Any agreement will have a big effect on the pharmaceutical industry. 40% of finished pharmaceutical imports into Argentina are from the EU, while Mercosur is currently the EU’s eighth biggest trade partner. With the continuing economic growth in Latin America, Europe, and particularly the Eurozone countries, view greater access to these markets as a way to kickstart their stagnant economies.

Mercosur members boast strong pharmaceutical industries, mainly using generic medicines. A major trade discussion between the blocs is EU demands over Intellectual Property Rights (IPR), more specifically, for patent term extension for five years and data exclusivity for ten years.

Patent term extension is viewed in South America as potentially adversely affecting the local pharmaceutical industry, which is largely based on generic companies. The plan, though, is supported by European pharmaceutical companies who are based in South America, as it would see their products protected for a longer period from being used by generic companies.

Mercosur’s two biggest members, Brazil and Argentina, are particularly against the measures, as they wish to develop their pharmaceutical industries further through protectionist policies. But any trade agreement will likely encompass rules specifically affecting the pharmaceutical industry through new agreements on IPR. This means the protectionist policies of Mercosur members will have to be in some way broken down, all the while opening up massive new markets in which to do business.

Many hope Latin American countries will integrate their economies further and dismantle trade barriers worldwide, as Argentina and Brazil are two of the biggest offenders in retaining restrictive tariffs to trade. Argentina is the world’s worst transgressor for protectionist measures because it is across a vast swathe of industries which affect worldwide trade, says an independent body monitoring commerce, Global Trade Alert.

The emergence of Mercosur, or Mercosul as it is known in Portuguese, has proven one major step in breaking down protectionist measures among South American countries. Formed in 1991, it comprises 260 million people, is the 5th largest economic bloc in the world with GDP of US$3.3 trillion a year.

Brazil, Argentina, Uruguay and Venezuela are permanent members of the bloc, while Paraguay was suspended in 2012, although its recently elected leader, Horacio Cartes, has vowed to return the country to Mercosur. A promise agreed to by the leaders of the other member states.

The expected reinstatement of Paraguay into Mercosur is an important development for the EU-Mercosur trade negotiations.

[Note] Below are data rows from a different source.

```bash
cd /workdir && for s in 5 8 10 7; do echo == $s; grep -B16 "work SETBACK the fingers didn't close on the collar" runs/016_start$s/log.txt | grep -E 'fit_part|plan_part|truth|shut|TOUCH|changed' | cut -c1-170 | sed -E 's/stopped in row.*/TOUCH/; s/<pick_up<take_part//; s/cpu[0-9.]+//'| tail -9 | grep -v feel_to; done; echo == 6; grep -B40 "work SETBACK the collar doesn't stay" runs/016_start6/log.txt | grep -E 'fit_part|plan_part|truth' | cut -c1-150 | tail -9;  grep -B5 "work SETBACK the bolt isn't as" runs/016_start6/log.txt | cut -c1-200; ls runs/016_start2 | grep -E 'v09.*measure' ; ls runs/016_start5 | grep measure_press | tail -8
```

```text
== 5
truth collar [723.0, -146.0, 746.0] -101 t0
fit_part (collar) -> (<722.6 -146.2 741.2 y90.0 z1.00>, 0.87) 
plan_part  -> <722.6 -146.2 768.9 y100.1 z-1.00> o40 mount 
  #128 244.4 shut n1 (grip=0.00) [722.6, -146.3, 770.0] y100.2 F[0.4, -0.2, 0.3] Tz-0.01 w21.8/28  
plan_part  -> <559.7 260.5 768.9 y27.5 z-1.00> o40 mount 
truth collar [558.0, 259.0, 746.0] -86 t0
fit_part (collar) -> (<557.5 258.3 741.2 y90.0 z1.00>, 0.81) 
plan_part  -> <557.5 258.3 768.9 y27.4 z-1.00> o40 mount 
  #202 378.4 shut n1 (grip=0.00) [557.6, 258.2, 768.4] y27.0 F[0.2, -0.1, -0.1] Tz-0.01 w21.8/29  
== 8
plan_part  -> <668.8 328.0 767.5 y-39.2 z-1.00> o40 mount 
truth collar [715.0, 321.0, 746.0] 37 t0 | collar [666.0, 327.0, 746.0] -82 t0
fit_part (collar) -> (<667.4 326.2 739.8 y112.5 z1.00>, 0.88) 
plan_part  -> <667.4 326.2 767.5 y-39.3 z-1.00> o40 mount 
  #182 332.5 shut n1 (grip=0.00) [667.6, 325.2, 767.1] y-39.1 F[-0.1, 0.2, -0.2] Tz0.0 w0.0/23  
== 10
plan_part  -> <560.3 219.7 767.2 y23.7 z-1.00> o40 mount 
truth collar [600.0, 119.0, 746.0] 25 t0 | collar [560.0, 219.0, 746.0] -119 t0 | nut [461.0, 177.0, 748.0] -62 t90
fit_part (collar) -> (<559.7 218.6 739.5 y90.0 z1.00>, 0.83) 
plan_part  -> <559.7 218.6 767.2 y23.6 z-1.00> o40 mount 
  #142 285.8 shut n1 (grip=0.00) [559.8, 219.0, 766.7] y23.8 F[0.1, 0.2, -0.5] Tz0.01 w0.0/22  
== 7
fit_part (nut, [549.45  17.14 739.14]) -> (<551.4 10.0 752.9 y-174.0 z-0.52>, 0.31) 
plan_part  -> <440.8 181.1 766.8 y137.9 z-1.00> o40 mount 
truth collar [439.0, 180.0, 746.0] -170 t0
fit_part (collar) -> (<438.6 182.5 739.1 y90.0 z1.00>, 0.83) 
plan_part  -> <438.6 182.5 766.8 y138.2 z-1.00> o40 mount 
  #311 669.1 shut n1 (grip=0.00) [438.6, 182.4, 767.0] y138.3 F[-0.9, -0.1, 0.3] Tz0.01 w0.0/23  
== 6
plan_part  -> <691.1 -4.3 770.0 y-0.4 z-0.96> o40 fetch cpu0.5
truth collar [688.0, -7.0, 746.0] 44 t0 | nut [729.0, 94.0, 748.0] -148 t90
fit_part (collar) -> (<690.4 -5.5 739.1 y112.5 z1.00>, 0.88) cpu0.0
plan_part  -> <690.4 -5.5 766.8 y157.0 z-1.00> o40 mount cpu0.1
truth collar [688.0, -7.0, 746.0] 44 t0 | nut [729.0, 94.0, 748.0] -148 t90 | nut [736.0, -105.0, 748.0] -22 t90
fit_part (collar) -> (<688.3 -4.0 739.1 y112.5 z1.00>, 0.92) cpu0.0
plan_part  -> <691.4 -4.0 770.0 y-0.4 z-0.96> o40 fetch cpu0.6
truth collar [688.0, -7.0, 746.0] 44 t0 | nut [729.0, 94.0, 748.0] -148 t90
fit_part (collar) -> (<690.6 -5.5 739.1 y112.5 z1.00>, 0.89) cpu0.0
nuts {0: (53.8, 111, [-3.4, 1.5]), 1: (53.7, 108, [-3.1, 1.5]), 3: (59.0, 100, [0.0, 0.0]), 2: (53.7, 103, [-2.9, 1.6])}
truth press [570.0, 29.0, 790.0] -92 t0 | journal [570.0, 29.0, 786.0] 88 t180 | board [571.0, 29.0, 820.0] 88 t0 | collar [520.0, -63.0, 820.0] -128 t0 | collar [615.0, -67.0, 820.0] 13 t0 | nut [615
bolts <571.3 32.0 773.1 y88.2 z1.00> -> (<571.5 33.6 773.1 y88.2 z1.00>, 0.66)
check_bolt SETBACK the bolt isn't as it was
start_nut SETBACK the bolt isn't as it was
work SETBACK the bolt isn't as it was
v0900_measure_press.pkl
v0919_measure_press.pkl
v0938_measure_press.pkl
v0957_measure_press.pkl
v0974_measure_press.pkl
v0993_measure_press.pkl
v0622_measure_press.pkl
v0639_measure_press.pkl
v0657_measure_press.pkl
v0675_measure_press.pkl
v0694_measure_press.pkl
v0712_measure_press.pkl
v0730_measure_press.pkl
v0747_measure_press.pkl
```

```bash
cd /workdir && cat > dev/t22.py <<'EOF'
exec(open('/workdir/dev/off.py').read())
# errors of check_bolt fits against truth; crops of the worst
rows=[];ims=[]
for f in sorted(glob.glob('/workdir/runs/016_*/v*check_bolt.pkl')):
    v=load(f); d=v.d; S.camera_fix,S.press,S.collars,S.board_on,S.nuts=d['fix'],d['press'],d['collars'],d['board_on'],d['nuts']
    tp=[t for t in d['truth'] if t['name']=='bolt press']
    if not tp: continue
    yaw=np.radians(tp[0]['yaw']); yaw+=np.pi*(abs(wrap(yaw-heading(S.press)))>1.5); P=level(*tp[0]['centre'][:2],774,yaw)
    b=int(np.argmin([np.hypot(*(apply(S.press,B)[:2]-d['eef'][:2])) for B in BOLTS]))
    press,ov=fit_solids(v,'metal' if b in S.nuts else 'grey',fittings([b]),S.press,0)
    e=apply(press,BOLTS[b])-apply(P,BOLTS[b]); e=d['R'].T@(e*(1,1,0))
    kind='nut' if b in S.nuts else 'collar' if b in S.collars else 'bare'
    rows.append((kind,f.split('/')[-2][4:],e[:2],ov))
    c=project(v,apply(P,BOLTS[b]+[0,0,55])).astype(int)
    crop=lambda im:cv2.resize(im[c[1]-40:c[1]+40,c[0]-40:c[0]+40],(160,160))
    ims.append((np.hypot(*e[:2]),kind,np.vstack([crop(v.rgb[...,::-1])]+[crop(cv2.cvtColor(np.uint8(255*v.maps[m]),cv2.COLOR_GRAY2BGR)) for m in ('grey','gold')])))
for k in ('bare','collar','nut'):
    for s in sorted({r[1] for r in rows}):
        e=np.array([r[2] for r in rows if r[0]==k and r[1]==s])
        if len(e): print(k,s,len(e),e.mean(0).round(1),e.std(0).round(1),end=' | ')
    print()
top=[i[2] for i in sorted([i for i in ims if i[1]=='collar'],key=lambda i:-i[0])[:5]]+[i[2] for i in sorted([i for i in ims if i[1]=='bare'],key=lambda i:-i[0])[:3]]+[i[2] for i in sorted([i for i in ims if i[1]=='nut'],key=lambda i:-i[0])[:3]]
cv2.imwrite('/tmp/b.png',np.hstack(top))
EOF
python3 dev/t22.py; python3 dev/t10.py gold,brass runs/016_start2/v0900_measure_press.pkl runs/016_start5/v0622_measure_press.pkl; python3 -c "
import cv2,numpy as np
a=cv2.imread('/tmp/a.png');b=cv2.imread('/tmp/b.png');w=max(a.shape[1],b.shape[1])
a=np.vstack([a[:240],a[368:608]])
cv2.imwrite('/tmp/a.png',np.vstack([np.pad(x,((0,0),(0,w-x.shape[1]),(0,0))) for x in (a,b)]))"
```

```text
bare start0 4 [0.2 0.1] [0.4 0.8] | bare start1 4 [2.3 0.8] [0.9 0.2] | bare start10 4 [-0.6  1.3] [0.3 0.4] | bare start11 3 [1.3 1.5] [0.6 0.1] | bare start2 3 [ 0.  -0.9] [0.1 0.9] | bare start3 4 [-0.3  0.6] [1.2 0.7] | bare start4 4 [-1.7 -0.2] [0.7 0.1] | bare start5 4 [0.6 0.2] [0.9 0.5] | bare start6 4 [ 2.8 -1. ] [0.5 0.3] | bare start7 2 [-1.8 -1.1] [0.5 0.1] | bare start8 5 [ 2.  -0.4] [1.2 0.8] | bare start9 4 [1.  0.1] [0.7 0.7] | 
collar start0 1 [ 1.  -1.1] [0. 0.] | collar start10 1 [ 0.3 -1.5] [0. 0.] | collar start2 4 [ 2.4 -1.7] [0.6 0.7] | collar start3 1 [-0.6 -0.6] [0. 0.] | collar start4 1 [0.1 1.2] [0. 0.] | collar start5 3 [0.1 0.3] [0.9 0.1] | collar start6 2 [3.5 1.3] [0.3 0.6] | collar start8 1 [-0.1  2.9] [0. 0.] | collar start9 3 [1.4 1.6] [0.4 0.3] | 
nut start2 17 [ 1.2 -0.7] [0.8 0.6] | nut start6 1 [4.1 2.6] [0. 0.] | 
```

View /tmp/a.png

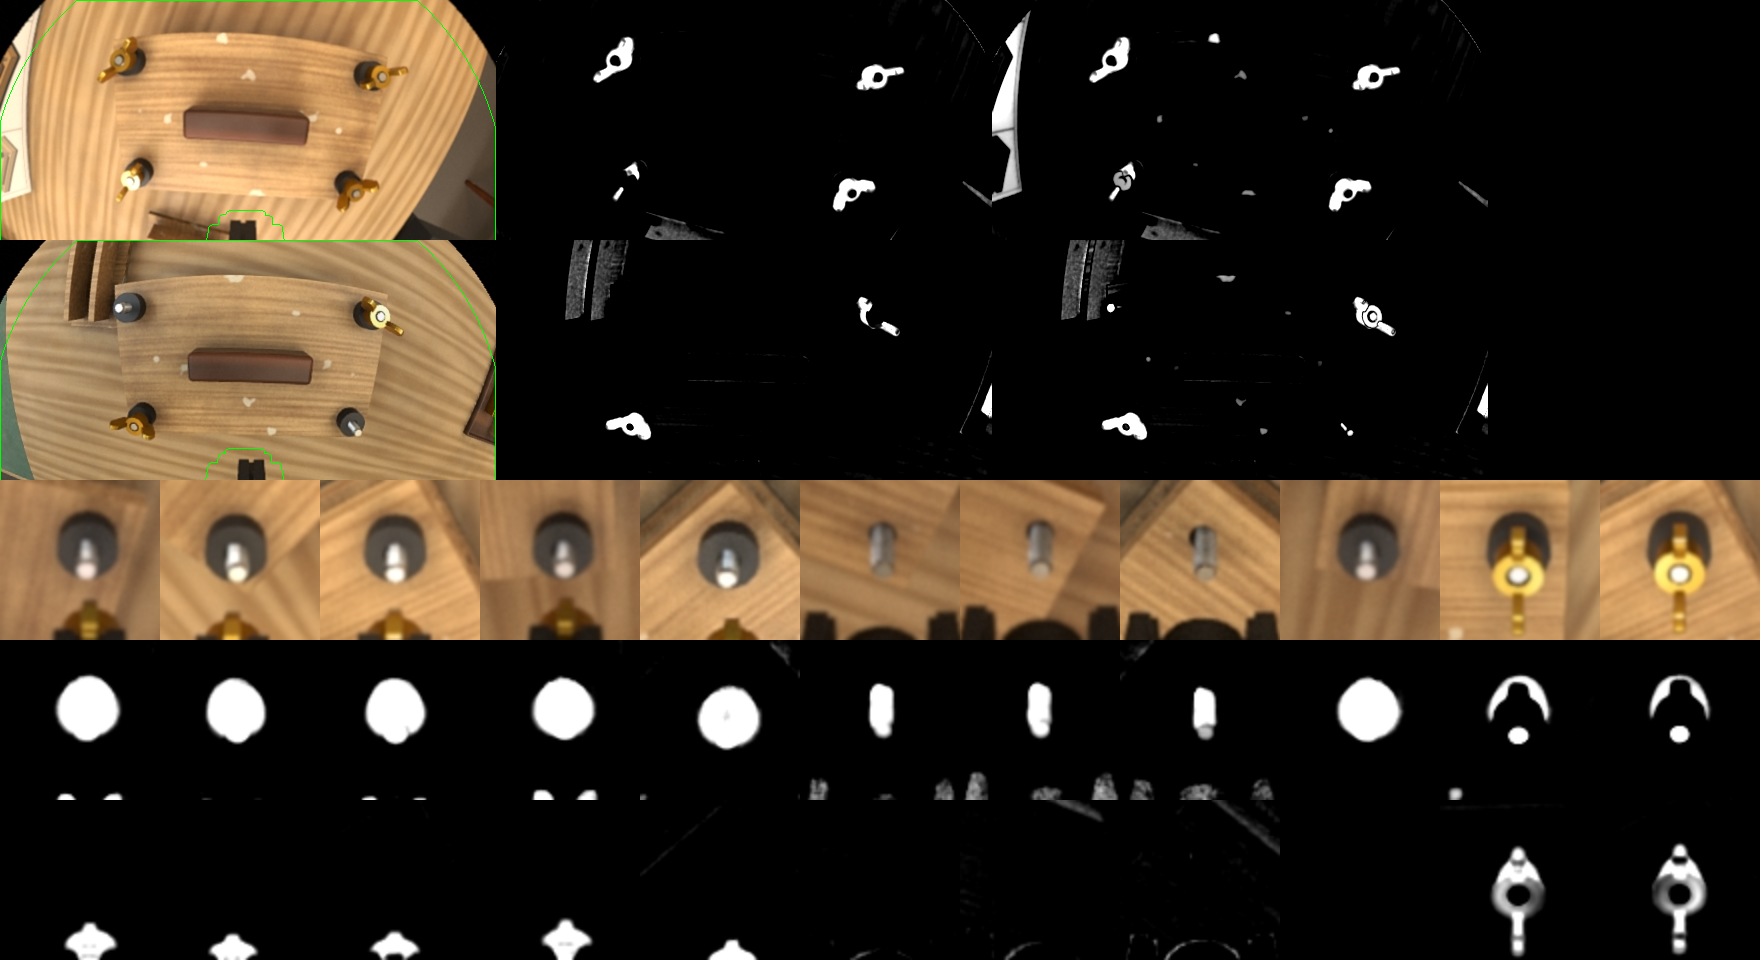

Its membership was revoked after President Fernando Lugo was ousted in June 2012 in what other Mercosur members considered a coup.

“We are not going to work with the exclusion of Paraguay. For us, it’s a member”, said the German ambassador to Paraguay, Claude Robert Ellner.

While modelled on the European Union, Mercosur doesn’t yet have the free trade rules of the EU. It is a customs union, unlike its European counterpart which is an economic and political union. It has a free trade area with a common external tariff, while promising to promote fluid movement and currency. Colombia, Chile, Ecuador and Peru are ‘associate members’ while Bolivia is moving towards accession.

In recent years, South Americans have started walking with a more confident glow. ‘Latin America’s Decade’ is a buzzword for economists and back at the EU-Latin American summit in January, many economists saw the opportunity for Latin American leaders to lecture their European counterparts on how to run an economy. Latin American economies predict 4% growth for 2013 and this in a worldwide outlook of expected Eurozone contraction and sluggish United States growth. The Gross Domestic Product (GDP) of Latin America is projected to double by 2030, according to the Inter-American Development Bank.